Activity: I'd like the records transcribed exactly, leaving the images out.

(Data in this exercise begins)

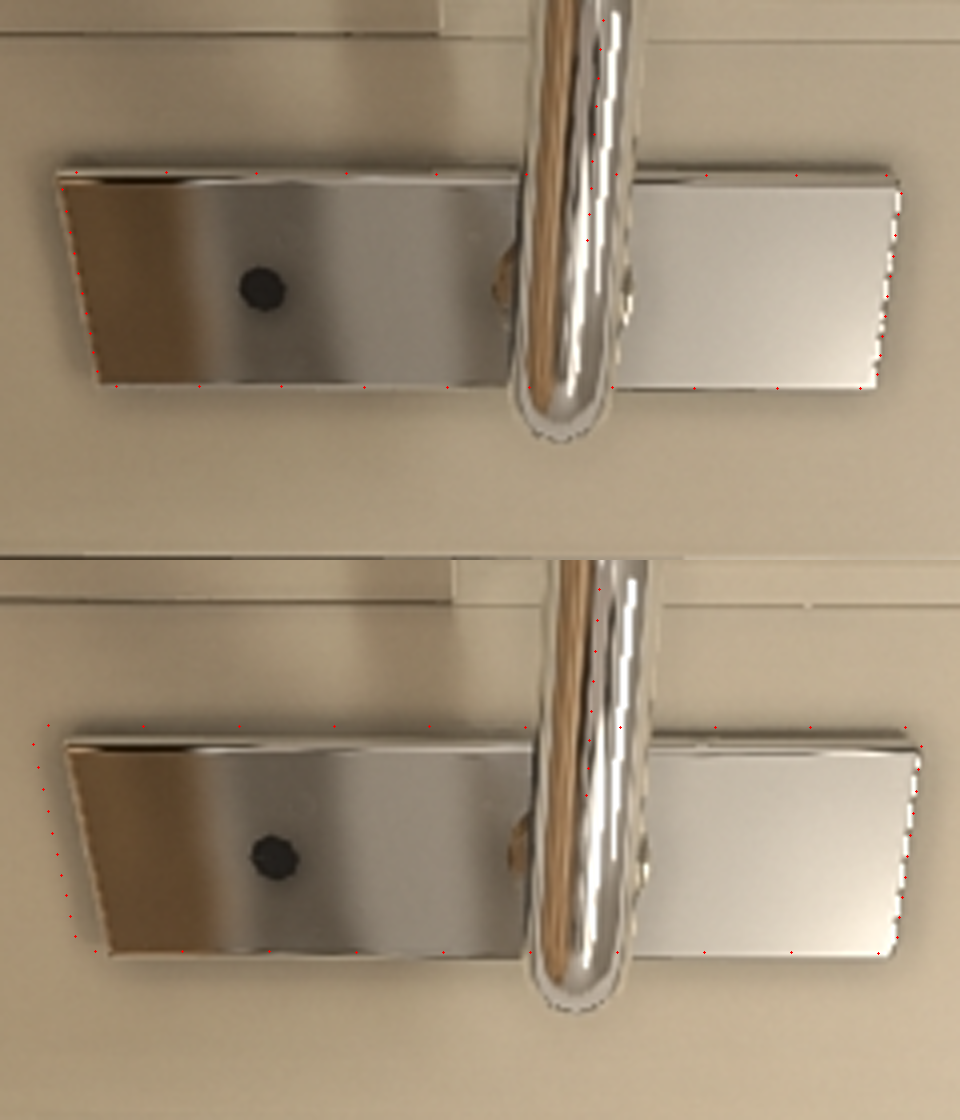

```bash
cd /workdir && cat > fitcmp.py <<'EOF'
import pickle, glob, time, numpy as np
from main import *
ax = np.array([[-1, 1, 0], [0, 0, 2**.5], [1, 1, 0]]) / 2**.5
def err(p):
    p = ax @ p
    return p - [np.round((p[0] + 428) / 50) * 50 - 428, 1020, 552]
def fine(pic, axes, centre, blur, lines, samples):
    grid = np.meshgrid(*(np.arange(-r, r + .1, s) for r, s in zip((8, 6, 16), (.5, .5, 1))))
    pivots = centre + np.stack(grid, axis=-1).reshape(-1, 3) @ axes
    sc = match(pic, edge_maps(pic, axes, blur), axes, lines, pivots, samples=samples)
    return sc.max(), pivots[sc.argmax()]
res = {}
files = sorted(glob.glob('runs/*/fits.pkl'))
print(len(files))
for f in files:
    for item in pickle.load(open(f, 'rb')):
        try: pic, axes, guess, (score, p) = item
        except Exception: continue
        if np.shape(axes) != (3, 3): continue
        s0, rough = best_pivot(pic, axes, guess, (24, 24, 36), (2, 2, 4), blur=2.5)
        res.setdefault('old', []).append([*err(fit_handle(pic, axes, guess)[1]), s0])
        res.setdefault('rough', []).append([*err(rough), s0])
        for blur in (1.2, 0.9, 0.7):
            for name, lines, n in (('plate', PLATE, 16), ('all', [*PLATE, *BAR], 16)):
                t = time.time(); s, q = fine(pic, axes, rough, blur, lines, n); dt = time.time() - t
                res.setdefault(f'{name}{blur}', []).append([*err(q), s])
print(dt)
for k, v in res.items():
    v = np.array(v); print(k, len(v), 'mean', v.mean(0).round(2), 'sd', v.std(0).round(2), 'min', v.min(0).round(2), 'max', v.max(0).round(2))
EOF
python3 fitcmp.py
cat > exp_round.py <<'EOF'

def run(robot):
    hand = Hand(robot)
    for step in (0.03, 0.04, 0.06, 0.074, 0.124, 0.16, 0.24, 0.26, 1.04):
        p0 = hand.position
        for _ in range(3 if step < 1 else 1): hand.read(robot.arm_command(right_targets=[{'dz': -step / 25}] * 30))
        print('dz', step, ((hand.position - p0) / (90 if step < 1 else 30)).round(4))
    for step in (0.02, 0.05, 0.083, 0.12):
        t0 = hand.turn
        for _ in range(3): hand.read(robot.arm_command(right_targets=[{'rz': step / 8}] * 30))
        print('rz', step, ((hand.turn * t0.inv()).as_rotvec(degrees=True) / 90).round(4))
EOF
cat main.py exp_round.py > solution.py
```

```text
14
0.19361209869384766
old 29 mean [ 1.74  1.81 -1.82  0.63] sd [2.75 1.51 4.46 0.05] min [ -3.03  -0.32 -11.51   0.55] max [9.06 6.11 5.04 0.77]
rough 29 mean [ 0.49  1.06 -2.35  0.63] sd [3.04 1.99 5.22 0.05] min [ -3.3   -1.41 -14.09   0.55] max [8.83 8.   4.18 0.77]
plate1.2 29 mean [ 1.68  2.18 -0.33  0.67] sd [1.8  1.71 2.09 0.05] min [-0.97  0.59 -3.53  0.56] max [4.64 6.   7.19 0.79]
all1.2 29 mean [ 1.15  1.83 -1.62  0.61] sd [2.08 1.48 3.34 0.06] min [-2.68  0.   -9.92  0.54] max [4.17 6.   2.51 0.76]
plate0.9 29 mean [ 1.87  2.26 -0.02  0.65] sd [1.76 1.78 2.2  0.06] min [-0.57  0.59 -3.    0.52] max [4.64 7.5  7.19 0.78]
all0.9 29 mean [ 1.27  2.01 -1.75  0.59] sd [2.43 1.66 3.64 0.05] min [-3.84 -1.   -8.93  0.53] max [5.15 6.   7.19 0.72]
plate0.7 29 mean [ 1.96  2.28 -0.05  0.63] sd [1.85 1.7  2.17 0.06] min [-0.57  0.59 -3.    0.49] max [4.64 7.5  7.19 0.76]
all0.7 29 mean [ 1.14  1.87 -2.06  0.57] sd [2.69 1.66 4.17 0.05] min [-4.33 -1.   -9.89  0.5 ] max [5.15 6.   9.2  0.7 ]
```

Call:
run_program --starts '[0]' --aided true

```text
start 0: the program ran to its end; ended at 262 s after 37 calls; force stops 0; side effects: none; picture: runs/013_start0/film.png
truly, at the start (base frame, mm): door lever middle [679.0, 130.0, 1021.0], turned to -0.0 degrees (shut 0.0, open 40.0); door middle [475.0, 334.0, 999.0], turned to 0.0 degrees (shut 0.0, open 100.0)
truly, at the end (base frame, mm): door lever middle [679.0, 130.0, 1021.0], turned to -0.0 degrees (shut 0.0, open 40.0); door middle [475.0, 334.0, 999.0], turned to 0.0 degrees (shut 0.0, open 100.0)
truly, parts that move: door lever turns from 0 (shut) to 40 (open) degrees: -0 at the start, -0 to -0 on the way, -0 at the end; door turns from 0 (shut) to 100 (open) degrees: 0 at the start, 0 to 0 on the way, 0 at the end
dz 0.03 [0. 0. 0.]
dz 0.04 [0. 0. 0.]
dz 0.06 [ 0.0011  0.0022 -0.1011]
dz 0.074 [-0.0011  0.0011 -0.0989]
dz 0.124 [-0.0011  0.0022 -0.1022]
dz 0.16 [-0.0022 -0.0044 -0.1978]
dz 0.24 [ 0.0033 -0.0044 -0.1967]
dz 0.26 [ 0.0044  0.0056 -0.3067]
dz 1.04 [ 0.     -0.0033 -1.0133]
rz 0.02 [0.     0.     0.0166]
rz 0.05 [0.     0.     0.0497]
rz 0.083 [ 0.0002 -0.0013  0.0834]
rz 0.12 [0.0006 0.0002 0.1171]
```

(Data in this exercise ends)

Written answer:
```bash
cd /workdir && cat > fitcmp.py <<'EOF'
import pickle, glob, time, numpy as np
from main import *
ax = np.array([[-1, 1, 0], [0, 0, 2**.5], [1, 1, 0]]) / 2**.5
def err(p):
    p = ax @ p
    return p - [np.round((p[0] + 428) / 50) * 50 - 428, 1020, 552]
def fine(pic, axes, centre, blur, lines, samples):
    grid = np.meshgrid(*(np.arange(-r, r + .1, s) for r, s in zip((8, 6, 16), (.5, .5, 1))))
    pivots = centre + np.stack(grid, axis=-1).reshape(-1, 3) @ axes
    sc = match(pic, edge_maps(pic, axes, blur), axes, lines, pivots, samples=samples)
    return sc.max(), pivots[sc.argmax()]
res = {}
files = sorted(glob.glob('runs/*/fits.pkl'))
print(len(files))
for f in files:
    for item in pickle.load(open(f, 'rb')):
        try: pic, axes, guess, (score, p) = item
        except Exception: continue
        if np.shape(axes) != (3, 3): continue
        s0, rough = best_pivot(pic, axes, guess, (24, 24, 36), (2, 2, 4), blur=2.5)
        res.setdefault('old', []).append([*err(fit_handle(pic, axes, guess)[1]), s0])
        res.setdefault('rough', []).append([*err(rough), s0])
        for blur in (1.2, 0.9, 0.7):
            for name, lines, n in (('plate', PLATE, 16), ('all', [*PLATE, *BAR], 16)):
                t = time.time(); s, q = fine(pic, axes, rough, blur, lines, n); dt = time.time() - t
                res.setdefault(f'{name}{blur}', []).append([*err(q), s])
print(dt)
for k, v in res.items():
    v = np.array(v); print(k, len(v), 'mean', v.mean(0).round(2), 'sd', v.std(0).round(2), 'min', v.min(0).round(2), 'max', v.max(0).round(2))
EOF
python3 fitcmp.py
cat > exp_round.py <<'EOF'

def run(robot):
    hand = Hand(robot)
    for step in (0.03, 0.04, 0.06, 0.074, 0.124, 0.16, 0.24, 0.26, 1.04):
        p0 = hand.position
        for _ in range(3 if step < 1 else 1): hand.read(robot.arm_command(right_targets=[{'dz': -step / 25}] * 30))
        print('dz', step, ((hand.position - p0) / (90 if step < 1 else 30)).round(4))
    for step in (0.02, 0.05, 0.083, 0.12):
        t0 = hand.turn
        for _ in range(3): hand.read(robot.arm_command(right_targets=[{'rz': step / 8}] * 30))
        print('rz', step, ((hand.turn * t0.inv()).as_rotvec(degrees=True) / 90).round(4))
EOF
cat main.py exp_round.py > solution.py
```

```text
14
0.19361209869384766
old 29 mean [ 1.74  1.81 -1.82  0.63] sd [2.75 1.51 4.46 0.05] min [ -3.03  -0.32 -11.51   0.55] max [9.06 6.11 5.04 0.77]
rough 29 mean [ 0.49  1.06 -2.35  0.63] sd [3.04 1.99 5.22 0.05] min [ -3.3   -1.41 -14.09   0.55] max [8.83 8.   4.18 0.77]
plate1.2 29 mean [ 1.68  2.18 -0.33  0.67] sd [1.8  1.71 2.09 0.05] min [-0.97  0.59 -3.53  0.56] max [4.64 6.   7.19 0.79]
all1.2 29 mean [ 1.15  1.83 -1.62  0.61] sd [2.08 1.48 3.34 0.06] min [-2.68  0.   -9.92  0.54] max [4.17 6.   2.51 0.76]
plate0.9 29 mean [ 1.87  2.26 -0.02  0.65] sd [1.76 1.78 2.2  0.06] min [-0.57  0.59 -3.    0.52] max [4.64 7.5  7.19 0.78]
all0.9 29 mean [ 1.27  2.01 -1.75  0.59] sd [2.43 1.66 3.64 0.05] min [-3.84 -1.   -8.93  0.53] max [5.15 6.   7.19 0.72]
plate0.7 29 mean [ 1.96  2.28 -0.05  0.63] sd [1.85 1.7  2.17 0.06] min [-0.57  0.59 -3.    0.49] max [4.64 7.5  7.19 0.76]
all0.7 29 mean [ 1.14  1.87 -2.06  0.57] sd [2.69 1.66 4.17 0.05] min [-4.33 -1.   -9.89  0.5 ] max [5.15 6.   9.2  0.7 ]
```

Call:
run_program --starts '[0]' --aided true

```text
start 0: the program ran to its end; ended at 262 s after 37 calls; force stops 0; side effects: none; picture: runs/013_start0/film.png
truly, at the start (base frame, mm): door lever middle [679.0, 130.0, 1021.0], turned to -0.0 degrees (shut 0.0, open 40.0); door middle [475.0, 334.0, 999.0], turned to 0.0 degrees (shut 0.0, open 100.0)
truly, at the end (base frame, mm): door lever middle [679.0, 130.0, 1021.0], turned to -0.0 degrees (shut 0.0, open 40.0); door middle [475.0, 334.0, 999.0], turned to 0.0 degrees (shut 0.0, open 100.0)
truly, parts that move: door lever turns from 0 (shut) to 40 (open) degrees: -0 at the start, -0 to -0 on the way, -0 at the end; door turns from 0 (shut) to 100 (open) degrees: 0 at the start, 0 to 0 on the way, 0 at the end
dz 0.03 [0. 0. 0.]
dz 0.04 [0. 0. 0.]
dz 0.06 [ 0.0011  0.0022 -0.1011]
dz 0.074 [-0.0011  0.0011 -0.0989]
dz 0.124 [-0.0011  0.0022 -0.1022]
dz 0.16 [-0.0022 -0.0044 -0.1978]
dz 0.24 [ 0.0033 -0.0044 -0.1967]
dz 0.26 [ 0.0044  0.0056 -0.3067]
dz 1.04 [ 0.     -0.0033 -1.0133]
rz 0.02 [0.     0.     0.0166]
rz 0.05 [0.     0.     0.0497]
rz 0.083 [ 0.0002 -0.0013  0.0834]
rz 0.12 [0.0006 0.0002 0.1171]
```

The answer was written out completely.